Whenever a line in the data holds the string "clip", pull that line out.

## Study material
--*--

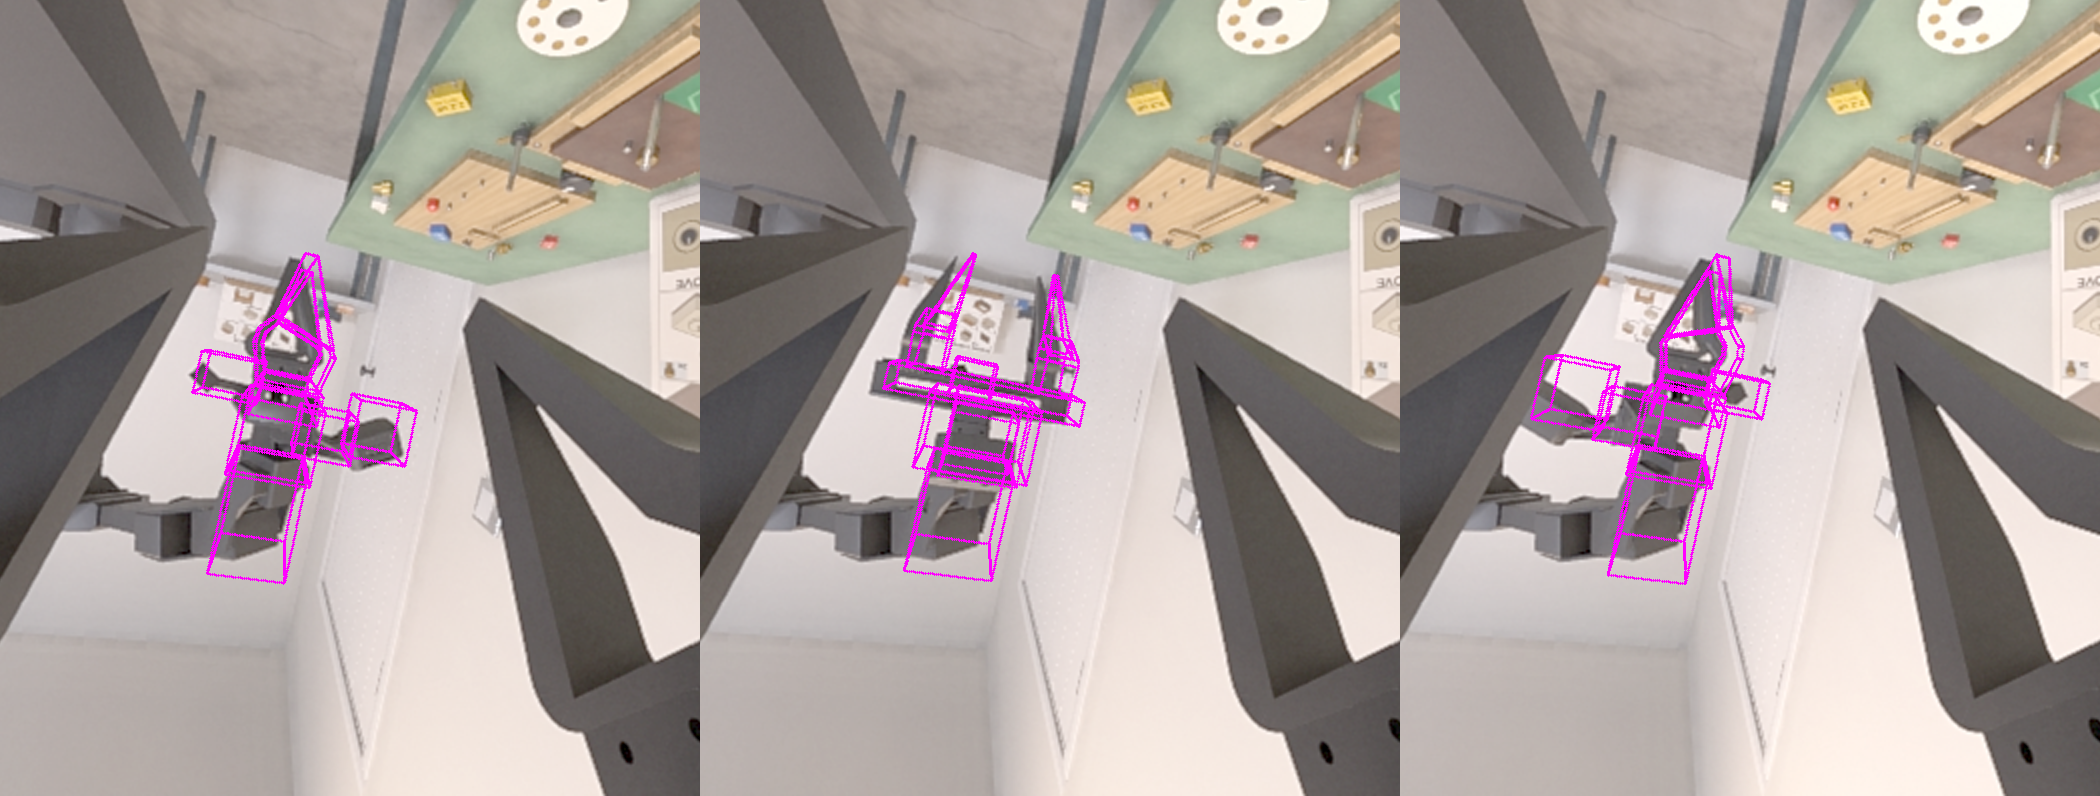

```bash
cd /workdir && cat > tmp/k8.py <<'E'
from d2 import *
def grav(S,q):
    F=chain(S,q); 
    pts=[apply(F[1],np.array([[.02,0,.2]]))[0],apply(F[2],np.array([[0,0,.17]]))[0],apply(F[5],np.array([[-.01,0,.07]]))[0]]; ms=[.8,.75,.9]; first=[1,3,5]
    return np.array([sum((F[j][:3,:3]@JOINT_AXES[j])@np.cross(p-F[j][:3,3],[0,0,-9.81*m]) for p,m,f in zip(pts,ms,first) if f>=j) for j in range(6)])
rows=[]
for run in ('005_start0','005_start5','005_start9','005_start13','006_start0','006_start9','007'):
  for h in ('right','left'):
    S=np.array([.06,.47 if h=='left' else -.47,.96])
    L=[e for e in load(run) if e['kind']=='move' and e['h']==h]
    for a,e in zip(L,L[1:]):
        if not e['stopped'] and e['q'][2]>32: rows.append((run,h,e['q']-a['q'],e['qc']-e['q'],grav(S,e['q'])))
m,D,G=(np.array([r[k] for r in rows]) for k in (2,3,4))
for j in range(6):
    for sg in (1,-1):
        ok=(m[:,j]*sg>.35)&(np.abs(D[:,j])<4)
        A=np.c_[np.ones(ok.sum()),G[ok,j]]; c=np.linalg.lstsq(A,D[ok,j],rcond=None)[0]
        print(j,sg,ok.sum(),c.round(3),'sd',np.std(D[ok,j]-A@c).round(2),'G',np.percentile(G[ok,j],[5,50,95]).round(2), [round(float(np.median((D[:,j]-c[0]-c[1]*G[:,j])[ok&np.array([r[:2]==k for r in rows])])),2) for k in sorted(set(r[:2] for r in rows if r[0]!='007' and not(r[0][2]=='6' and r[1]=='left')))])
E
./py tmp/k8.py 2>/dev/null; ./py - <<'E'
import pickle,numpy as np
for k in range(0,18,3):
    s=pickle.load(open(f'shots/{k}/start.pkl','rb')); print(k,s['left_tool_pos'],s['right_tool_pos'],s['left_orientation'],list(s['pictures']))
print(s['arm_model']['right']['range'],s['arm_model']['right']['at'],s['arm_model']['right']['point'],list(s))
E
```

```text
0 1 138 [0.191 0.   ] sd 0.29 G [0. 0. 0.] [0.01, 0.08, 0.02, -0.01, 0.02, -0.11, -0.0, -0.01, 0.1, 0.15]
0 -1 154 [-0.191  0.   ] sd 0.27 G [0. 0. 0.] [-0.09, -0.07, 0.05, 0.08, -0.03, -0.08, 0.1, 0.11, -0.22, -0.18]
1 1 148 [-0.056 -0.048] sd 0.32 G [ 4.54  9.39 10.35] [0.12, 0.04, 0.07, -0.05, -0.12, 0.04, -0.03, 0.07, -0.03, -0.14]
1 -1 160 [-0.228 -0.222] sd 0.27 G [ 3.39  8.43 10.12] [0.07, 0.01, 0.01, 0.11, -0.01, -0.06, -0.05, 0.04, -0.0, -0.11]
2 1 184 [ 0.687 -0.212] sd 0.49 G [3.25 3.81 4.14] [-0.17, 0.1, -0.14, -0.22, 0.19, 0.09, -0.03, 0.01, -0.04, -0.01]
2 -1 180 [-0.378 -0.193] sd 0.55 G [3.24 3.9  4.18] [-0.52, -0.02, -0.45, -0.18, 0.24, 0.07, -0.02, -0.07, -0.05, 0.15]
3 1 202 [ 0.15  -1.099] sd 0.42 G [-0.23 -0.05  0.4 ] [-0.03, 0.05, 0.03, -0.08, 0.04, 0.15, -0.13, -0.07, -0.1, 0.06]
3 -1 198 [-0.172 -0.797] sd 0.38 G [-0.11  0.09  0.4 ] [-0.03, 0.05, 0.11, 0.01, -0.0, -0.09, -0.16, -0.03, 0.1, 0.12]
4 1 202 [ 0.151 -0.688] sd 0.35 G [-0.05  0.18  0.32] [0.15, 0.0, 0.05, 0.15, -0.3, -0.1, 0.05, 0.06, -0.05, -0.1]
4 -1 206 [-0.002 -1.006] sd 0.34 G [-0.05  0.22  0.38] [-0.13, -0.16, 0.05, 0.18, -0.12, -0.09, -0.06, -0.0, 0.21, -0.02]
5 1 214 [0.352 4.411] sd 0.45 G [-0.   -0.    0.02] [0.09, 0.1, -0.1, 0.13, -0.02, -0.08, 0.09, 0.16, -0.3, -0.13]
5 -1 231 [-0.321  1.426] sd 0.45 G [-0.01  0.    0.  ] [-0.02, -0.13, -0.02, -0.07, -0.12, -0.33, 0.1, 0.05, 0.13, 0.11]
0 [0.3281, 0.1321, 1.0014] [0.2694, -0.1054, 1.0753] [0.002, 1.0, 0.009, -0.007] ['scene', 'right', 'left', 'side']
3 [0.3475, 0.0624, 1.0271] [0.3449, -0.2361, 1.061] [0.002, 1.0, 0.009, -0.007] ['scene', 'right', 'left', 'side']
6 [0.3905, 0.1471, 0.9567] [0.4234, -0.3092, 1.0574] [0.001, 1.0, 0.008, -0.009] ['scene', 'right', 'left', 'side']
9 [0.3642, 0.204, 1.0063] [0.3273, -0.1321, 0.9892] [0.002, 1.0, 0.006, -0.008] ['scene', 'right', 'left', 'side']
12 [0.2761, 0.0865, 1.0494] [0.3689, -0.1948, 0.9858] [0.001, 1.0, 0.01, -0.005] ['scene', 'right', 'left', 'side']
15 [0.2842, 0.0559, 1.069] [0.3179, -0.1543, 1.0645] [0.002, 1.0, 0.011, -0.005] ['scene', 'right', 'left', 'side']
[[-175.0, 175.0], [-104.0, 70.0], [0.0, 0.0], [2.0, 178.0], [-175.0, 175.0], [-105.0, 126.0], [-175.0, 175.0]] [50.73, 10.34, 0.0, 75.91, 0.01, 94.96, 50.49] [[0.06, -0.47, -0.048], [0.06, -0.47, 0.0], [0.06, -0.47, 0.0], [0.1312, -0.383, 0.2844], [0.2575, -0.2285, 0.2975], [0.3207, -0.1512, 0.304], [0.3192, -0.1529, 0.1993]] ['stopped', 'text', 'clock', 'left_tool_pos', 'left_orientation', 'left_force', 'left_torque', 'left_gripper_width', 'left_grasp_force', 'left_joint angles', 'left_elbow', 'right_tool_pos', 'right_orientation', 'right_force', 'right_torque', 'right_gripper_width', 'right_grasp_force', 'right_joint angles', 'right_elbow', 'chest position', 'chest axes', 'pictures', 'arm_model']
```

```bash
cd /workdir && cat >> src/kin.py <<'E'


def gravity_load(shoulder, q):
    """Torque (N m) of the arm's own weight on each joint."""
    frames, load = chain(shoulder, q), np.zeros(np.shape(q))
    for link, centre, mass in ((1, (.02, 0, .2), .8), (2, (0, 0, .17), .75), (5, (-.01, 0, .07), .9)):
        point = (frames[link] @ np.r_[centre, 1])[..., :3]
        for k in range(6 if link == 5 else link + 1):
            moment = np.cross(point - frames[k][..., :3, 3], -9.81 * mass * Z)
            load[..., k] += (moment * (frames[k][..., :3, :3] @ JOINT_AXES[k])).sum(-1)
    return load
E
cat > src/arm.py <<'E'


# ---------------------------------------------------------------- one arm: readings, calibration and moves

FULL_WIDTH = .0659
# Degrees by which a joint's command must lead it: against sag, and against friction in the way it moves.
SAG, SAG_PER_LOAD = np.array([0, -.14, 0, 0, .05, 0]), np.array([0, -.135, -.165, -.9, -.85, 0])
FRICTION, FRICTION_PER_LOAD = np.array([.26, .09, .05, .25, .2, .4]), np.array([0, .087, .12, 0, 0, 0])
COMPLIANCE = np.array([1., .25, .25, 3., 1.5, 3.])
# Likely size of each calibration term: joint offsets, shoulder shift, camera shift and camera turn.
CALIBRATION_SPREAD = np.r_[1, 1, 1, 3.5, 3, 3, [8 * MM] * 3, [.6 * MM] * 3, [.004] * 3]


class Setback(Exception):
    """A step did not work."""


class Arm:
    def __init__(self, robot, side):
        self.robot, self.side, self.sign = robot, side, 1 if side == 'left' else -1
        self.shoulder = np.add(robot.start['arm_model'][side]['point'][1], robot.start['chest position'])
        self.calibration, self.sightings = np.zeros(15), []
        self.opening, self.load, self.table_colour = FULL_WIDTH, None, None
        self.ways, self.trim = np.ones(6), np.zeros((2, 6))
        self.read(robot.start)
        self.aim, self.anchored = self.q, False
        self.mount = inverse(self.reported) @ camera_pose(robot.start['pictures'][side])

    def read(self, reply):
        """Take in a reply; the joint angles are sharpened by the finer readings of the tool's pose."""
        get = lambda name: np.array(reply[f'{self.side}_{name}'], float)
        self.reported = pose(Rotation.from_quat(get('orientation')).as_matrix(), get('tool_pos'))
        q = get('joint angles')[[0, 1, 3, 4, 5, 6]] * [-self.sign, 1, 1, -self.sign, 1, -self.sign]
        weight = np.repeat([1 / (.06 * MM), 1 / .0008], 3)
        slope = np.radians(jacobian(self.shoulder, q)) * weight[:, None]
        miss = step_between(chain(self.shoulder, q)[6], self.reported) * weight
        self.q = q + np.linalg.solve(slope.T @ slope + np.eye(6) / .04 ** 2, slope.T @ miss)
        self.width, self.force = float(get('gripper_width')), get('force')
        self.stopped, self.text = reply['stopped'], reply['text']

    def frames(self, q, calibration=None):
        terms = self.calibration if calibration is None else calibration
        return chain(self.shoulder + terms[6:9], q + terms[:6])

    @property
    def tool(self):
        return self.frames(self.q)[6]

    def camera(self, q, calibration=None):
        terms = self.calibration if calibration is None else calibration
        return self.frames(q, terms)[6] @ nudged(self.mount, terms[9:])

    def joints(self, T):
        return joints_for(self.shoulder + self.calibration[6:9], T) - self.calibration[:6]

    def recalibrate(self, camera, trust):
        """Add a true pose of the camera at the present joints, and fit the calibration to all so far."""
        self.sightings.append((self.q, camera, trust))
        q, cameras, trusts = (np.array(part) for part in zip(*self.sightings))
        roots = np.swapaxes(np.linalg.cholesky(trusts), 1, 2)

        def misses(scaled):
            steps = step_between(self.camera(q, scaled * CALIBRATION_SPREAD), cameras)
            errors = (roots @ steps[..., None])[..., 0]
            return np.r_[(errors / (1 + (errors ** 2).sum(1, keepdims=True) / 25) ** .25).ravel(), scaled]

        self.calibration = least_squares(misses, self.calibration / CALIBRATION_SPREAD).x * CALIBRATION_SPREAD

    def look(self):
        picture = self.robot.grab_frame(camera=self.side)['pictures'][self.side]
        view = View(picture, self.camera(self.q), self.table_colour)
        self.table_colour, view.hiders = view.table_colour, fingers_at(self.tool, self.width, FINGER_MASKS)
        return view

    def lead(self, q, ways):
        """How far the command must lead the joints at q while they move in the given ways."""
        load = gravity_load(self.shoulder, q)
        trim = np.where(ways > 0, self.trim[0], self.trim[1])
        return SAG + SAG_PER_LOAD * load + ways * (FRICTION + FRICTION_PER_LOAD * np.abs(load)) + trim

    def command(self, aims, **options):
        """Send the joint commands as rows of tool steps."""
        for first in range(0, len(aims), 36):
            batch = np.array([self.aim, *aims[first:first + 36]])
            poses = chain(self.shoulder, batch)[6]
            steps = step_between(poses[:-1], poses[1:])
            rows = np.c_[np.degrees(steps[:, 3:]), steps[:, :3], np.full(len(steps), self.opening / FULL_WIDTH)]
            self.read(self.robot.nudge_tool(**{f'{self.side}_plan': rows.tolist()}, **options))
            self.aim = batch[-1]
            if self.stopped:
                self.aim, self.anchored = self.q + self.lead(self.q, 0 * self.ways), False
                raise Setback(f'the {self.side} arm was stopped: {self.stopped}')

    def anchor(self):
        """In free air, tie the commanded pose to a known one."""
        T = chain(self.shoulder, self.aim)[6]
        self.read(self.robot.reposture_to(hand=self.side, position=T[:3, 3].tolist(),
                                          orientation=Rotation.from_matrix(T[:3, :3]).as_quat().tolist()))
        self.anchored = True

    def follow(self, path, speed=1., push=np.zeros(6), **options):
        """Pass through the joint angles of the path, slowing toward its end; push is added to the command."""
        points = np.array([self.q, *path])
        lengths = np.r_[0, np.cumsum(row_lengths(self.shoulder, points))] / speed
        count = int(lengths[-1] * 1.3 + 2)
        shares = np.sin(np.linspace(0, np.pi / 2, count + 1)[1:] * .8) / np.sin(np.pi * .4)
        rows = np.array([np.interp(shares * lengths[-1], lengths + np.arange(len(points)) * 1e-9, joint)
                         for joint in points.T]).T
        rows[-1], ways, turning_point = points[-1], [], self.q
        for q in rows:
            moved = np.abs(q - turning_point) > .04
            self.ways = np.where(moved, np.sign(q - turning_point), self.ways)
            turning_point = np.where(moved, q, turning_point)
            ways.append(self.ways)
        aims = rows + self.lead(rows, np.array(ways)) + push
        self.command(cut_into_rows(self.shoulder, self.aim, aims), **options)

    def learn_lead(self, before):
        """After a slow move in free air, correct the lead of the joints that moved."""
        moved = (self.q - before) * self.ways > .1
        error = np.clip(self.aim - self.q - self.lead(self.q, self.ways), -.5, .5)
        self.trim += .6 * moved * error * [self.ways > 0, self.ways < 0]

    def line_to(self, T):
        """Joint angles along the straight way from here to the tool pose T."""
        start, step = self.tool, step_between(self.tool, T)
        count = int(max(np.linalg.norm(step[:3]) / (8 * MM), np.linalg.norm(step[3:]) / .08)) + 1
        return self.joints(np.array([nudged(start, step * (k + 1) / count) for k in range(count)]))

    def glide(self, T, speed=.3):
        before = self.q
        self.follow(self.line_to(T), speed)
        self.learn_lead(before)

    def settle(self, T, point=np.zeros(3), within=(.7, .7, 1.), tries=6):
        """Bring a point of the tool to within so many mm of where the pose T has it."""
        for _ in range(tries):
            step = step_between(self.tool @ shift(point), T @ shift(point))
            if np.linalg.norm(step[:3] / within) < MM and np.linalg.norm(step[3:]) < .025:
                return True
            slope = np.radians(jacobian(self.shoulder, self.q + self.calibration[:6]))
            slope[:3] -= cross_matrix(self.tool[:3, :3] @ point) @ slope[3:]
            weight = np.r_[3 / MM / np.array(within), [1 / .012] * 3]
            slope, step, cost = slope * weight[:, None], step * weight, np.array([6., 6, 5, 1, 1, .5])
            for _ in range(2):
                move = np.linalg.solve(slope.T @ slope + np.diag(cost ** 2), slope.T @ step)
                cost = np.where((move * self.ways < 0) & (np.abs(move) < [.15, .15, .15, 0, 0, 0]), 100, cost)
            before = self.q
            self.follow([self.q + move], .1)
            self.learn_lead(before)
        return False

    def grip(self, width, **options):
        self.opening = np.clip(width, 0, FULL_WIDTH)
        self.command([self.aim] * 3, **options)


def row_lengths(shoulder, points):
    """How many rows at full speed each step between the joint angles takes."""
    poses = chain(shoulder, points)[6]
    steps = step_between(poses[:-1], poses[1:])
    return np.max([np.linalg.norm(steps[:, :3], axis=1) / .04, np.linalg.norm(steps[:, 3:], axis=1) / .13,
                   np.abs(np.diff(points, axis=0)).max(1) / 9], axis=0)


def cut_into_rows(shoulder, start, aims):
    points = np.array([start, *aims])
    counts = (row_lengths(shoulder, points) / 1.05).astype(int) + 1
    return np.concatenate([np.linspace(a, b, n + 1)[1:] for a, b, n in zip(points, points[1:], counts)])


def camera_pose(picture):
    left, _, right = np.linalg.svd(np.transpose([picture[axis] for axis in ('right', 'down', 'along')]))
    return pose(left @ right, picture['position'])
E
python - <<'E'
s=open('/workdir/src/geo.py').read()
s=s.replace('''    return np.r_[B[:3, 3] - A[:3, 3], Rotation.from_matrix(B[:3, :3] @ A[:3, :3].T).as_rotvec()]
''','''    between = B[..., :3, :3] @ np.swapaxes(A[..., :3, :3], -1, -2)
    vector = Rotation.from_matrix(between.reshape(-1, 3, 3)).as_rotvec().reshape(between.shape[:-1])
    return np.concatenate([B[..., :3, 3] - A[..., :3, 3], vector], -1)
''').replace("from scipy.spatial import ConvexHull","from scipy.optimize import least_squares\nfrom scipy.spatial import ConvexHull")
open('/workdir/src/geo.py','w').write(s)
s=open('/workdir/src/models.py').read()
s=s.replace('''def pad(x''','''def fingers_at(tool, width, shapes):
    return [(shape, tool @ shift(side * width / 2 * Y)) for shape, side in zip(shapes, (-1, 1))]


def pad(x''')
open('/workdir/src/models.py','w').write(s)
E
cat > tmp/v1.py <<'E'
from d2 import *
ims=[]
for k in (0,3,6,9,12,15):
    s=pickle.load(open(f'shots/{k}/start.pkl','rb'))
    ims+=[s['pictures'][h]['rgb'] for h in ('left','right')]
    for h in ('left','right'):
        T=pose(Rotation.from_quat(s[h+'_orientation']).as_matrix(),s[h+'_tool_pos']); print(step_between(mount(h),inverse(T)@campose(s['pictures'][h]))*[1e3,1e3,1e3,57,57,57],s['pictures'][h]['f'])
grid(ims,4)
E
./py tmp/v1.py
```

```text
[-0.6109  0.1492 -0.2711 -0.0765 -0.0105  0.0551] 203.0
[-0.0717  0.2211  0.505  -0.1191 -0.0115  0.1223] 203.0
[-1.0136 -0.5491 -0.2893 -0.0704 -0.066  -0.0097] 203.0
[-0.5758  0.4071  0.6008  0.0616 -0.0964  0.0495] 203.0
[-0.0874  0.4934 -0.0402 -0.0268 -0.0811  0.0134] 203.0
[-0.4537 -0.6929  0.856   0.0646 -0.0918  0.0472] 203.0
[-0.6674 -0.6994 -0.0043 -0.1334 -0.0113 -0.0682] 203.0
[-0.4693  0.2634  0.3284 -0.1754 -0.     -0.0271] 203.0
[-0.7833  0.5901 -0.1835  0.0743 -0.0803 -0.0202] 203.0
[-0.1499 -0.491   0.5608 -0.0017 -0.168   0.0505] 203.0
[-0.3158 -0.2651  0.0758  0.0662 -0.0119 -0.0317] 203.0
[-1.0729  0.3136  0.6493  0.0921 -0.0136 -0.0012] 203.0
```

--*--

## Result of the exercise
        error = np.clip(self.aim - self.q - self.lead(self.q, self.ways), -.5, .5)
        self.opening = np.clip(width, 0, FULL_WIDTH)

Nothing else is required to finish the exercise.